The Group has no significant concentrations of credit risk and has policies in place to ensure that sales are made to customers with
an appropriate credit history. Receivables balances are monitored on an ongoing basis and at 31 December 2017 no one customer
owes more than 3% of total revenue. As a result the Group’s exposure to bad debts is not significant. 

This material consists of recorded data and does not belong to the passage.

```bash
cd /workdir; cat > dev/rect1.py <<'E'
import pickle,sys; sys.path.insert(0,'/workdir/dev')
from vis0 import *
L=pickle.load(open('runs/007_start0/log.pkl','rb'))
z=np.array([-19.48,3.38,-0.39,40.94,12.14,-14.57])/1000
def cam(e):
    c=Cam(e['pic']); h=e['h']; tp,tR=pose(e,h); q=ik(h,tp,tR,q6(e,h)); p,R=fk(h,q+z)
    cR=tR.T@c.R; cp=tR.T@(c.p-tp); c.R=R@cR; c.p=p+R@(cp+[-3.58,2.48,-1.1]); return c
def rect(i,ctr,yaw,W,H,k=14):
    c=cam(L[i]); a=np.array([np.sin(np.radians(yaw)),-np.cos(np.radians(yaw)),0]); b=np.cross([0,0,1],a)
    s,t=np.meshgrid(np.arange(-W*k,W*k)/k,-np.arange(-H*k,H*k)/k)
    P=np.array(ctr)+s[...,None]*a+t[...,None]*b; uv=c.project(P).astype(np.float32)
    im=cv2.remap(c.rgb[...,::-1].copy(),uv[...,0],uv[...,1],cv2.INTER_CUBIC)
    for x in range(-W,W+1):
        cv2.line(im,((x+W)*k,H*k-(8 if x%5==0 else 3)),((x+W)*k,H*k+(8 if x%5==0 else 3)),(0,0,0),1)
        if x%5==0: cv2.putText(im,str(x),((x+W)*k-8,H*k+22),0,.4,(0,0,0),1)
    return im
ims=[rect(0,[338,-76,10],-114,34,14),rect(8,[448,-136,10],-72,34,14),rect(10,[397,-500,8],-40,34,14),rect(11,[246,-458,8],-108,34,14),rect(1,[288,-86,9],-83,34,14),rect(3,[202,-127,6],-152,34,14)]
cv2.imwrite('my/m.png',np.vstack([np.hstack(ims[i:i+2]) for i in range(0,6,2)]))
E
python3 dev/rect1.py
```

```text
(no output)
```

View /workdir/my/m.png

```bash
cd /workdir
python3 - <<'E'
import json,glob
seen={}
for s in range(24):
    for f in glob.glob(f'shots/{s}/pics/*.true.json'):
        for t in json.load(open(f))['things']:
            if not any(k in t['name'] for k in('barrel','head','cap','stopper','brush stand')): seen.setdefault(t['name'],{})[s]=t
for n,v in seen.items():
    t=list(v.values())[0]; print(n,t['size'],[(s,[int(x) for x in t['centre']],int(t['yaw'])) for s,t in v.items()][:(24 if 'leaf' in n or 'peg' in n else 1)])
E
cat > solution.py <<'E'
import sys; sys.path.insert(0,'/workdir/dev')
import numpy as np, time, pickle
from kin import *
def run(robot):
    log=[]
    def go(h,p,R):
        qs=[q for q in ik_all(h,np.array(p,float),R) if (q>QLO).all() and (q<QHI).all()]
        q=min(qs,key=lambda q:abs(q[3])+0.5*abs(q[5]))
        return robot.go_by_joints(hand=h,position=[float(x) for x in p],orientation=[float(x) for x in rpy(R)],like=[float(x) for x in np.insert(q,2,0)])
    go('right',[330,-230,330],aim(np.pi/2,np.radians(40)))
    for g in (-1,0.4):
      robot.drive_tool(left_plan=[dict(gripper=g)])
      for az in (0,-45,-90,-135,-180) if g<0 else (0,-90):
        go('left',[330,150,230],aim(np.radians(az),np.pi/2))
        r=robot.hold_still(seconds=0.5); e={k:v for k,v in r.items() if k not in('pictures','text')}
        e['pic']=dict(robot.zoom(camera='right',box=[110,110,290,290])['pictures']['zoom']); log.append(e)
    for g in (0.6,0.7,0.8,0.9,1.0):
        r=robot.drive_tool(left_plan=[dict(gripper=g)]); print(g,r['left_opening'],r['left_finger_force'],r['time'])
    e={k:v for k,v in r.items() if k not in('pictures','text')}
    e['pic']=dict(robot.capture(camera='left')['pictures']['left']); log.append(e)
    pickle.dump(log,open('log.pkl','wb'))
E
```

The Group is exposed to the loss of future subscription revenues if subscriber customers go into liquidation. At 31 December, 2017, 
no one customer accounted for more than £1,134,000 (2016: £1,540,000) of future contracted revenue. 

c) Liquidity risk

Prudent liquidity risk and capital management implies maintaining a strong focus on working capital management and sufficient cash
and available funding through an adequate amount of committed credit facilities. The Group ensures it has adequate cover through
the availability of bank overdraft, finance leases and loan facilities to satisfy forecast requirements taking into account all known and
forecast factors.

d) Interest rate risk

The Group’s policy is to minimise interest rate risk by regularly reviewing and agreeing actions to limit the Group’s exposure to
adverse movements in interest rates and fixing interest rates where possible. 

Fair value risk factors
The net fair values of intangible assets approximate to their carrying value as disclosed in Notes H and 7 are regularly assessed. 
The aggregate net fair values and carrying amounts of all other assets and liabilities, including financial assets and financial liabilities, 
are disclosed in the Statement of Financial Position and Notes.

Operational risk factors
The Board considers the key operating risk to be insufficient working capital to fund the planned growth in subscriber numbers. 
Funding is regularly assessed against forecasts and expected growth rates and managed accordingly to minimise this risk.

18. Related party transactions
The interests of the Directors in share options are shown on pages 9 and 10. 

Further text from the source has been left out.